Tuesday, December 06, 2011

Autism and Dr. Allen Frances' Question 5: Will Autism Research Be Possible After the DSM-5?


Dr. Allen Frances, chair of the DSM-IV Task Force
and principle investigator on the DSM-IV Field Trials

The last major changes to the "autism section" of the DSM occurred in 1994 with the grouping  of Aspergers, PDD-NOS and Autistic Disorder in the Pervasive Developmental Disorders section and are still cited by many as the primary basis for the massive increases in autism diagnoses over the past two decades.  No one doubts that a substantial amount of the recent increases are due to the DSM-IV diagnostic changes. The debate is over whether those changes account for the entire increase or whether they serve to mask or obscure the role of possible environmentally induced increases. With the DSM-5 soon to hit doctors' bookshelves the ability to develop a  reliable understanding of what is behind future changes in the numbers of autism disorder diagnoses will probably be lost forever,  or at least for the foreseeable future.  Epidemiological studies, already the subject of much debate, and much confusion,  could be rendered useless as tools for understanding what causes autism disorders. 

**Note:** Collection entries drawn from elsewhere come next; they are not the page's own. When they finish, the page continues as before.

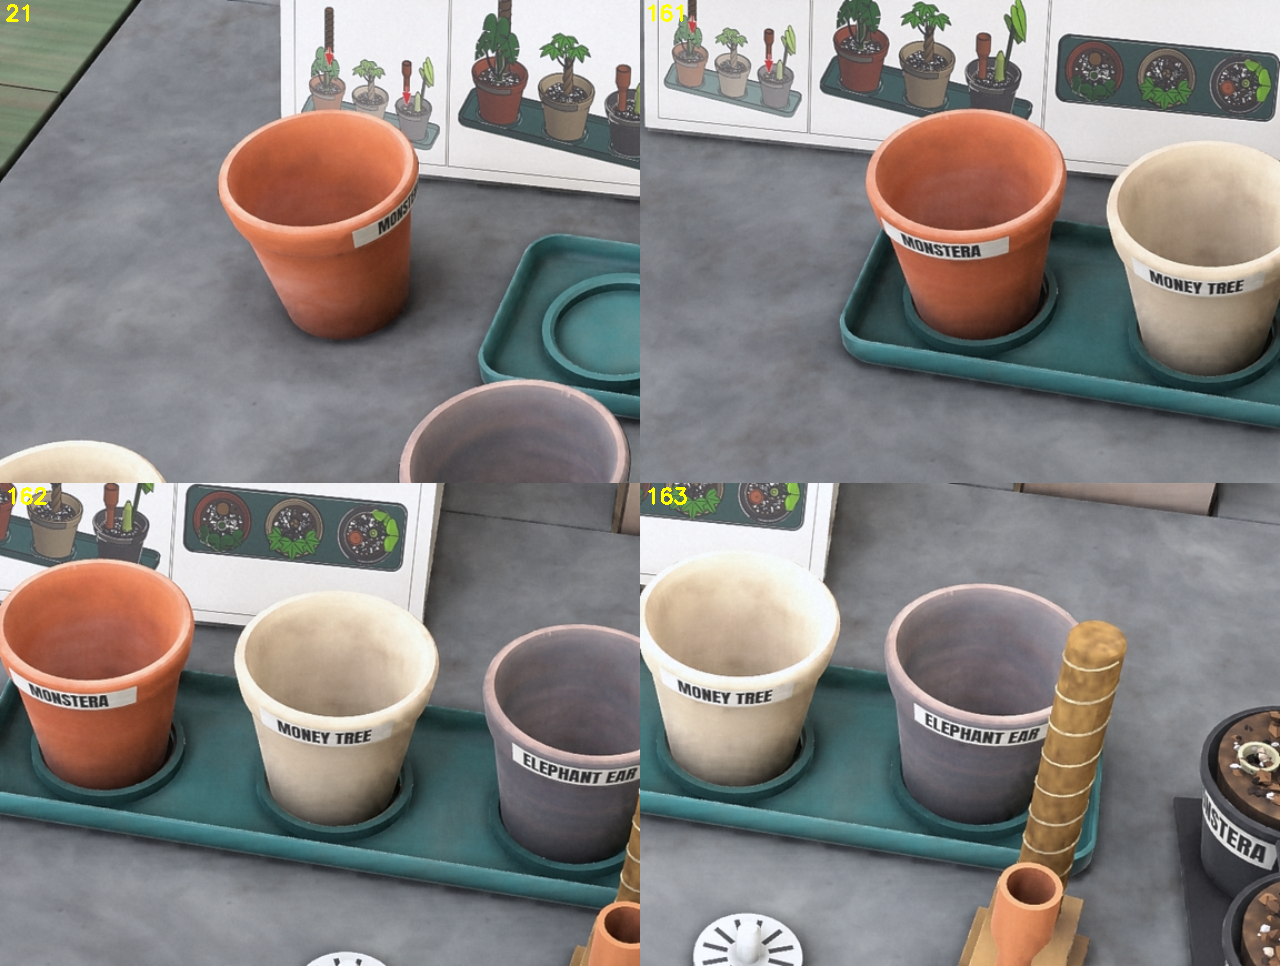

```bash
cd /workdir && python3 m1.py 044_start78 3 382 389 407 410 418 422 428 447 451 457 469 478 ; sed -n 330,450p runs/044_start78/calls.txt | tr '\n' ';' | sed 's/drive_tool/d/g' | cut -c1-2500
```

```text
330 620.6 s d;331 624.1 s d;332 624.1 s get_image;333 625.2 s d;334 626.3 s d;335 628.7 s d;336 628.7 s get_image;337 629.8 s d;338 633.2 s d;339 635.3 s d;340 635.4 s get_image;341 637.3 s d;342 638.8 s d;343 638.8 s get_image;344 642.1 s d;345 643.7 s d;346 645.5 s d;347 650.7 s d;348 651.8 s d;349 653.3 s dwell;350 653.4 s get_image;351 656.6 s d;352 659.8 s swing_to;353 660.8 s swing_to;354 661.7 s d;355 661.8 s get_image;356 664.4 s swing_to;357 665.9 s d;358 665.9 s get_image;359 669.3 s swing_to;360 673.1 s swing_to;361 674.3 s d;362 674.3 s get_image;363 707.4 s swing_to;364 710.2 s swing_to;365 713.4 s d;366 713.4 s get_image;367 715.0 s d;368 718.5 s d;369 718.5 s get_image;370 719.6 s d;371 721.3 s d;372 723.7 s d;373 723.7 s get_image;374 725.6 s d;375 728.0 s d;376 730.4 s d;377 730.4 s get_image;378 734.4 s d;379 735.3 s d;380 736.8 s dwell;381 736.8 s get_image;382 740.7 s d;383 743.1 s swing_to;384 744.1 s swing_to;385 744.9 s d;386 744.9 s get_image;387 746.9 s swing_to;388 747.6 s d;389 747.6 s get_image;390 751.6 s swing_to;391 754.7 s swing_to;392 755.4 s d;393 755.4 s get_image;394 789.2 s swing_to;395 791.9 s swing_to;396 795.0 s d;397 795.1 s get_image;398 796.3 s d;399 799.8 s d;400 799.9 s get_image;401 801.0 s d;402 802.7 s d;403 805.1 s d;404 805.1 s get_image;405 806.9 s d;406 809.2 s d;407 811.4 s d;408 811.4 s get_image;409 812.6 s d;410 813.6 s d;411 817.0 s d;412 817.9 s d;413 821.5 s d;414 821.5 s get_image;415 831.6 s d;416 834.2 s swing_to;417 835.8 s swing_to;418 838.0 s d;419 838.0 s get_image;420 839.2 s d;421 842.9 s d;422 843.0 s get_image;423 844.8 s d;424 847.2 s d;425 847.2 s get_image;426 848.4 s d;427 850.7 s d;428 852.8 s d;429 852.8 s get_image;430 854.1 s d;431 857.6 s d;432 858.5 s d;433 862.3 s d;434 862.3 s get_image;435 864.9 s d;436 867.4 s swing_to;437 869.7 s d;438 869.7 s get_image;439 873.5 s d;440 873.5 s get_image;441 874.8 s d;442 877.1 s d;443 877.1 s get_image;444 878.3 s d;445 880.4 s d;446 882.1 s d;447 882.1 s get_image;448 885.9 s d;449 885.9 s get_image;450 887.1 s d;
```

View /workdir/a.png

In his November 8, 2011 article, APA Responds Lamely to the Petition to Reform DSM-5re-posted by Brent Robbins PhD December 5, 2011 on the blog of the Society for Humanistic Psychology, Division 32 of the American Psychological Association, Dr. Frances, primary architect of the DSM-IV,  asks five questions about possible diagnostic inflation resulting from the DSM-5.  Question 5 asks the million dollar question:

5) Won't the many small, needless, and arbitrary changes in DSM-5 complicate future research efforts and make impossible the interpretation of data collected before versus after DSM-5?

If the answer to Dr. Allen Frances question is yes, as the Frances led DSM-IV experience suggests, then our ability to determine whether specific environmental factors are contributing to, or causing, autism disorders could be lost for another generation or more.